Other cultures as in what? Far as I can tell, the best predictor of female participation in technical work is poverty. In rich countries with free women, engineering tends to sit around 90% male, and nursing tends to sit around 90% female.
The freer and richer women are, the more likely they are to be found in stereotypical fields.
A culture having "less issues with this" seems to be strongly associated with that culture having conservative views and more socioeconomic issues. I see more women programmers coming out of conservative poor Asian countries than progressive wealthy Nordic countries. I get the impression women are pushed into programming for reasons of economic stress or incentives in countries where less of a programming gender gap exists. To me if a country having less of a gender gap in programming implies either sexism or economic stress.
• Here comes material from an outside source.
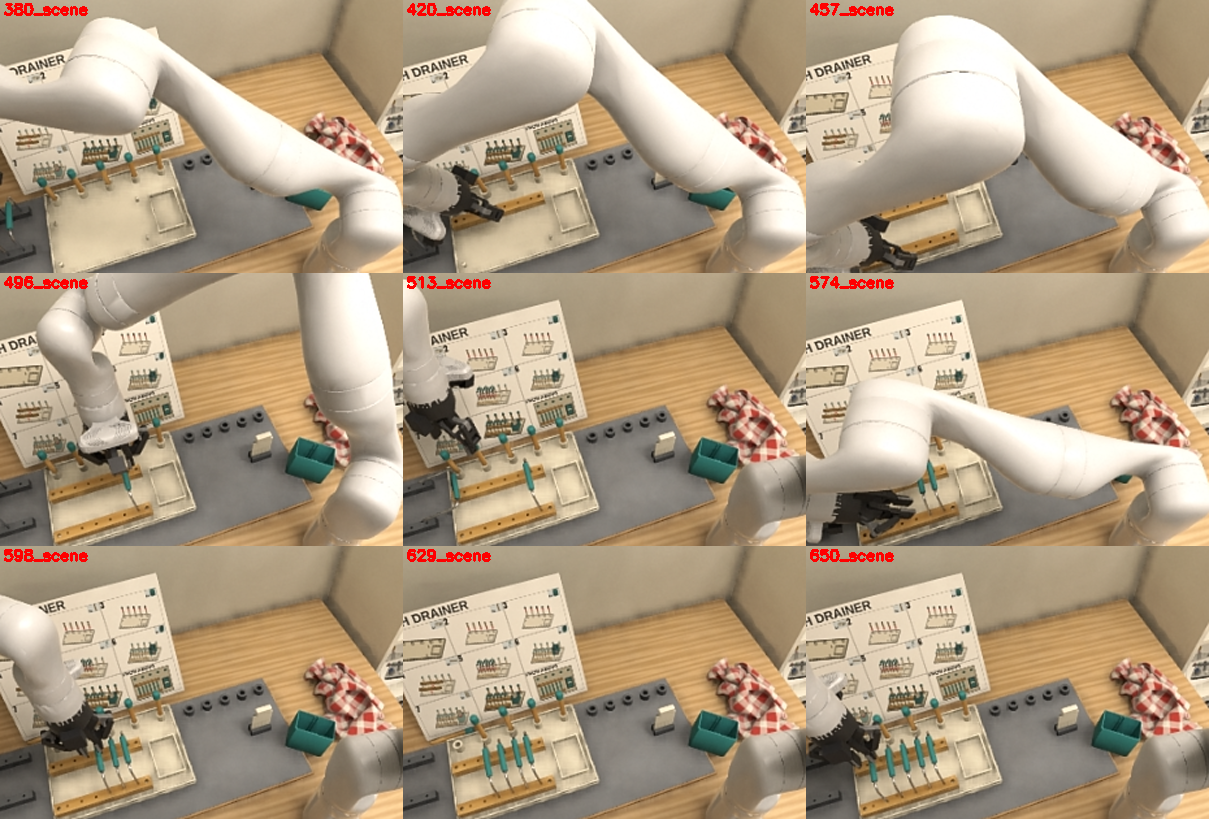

You can really interpret the prevalence of trans women in programming as being related to nurture or nature. The data point in a vacuum doesn't obviously point to either conclusion.
I'm of the impression that this is a misconception. 50 years ago, "programmer" was a different job. Imagine if executives were just called secretaries now and that's a decent analogy for what I think happened to programmers and architects.
I'm of the impression that back in 1959 when COBOL was released, with a team of 7 designers with 3 women on it, based off the groundwork laid by Grace Hopper, that the technical skill required to be a programmer was actually much higher, and that the women involved in coding were making very technical decisions about that field.
Back then programming was basically applied mathematics, a field with many women. Today programming is gluing together components in order to build systems which is much more similar to engineering, a field with few women.
There are still many women among those who program mathematics (statisticians etc), just that they are usually not called programmers. Also there is much less demand for people who can program math than people who can glue together libraries and create crud apps, so even if all math programmers are included in the statistics they would get dwarfed by the app programmers.
Yeah, I'm of the impression that the intellect required to do software now is much lower - no need to understand bits and bytes or to do math, just sling a bunch of libraries together with glue code from stack over flow and voila a ML system to categorize trouble tickets. Understanding the distinction between the reals and the IEEE double floats is alas long since vanished.
Also mirrored by the fact that other cultures do not experience this issue so acutely.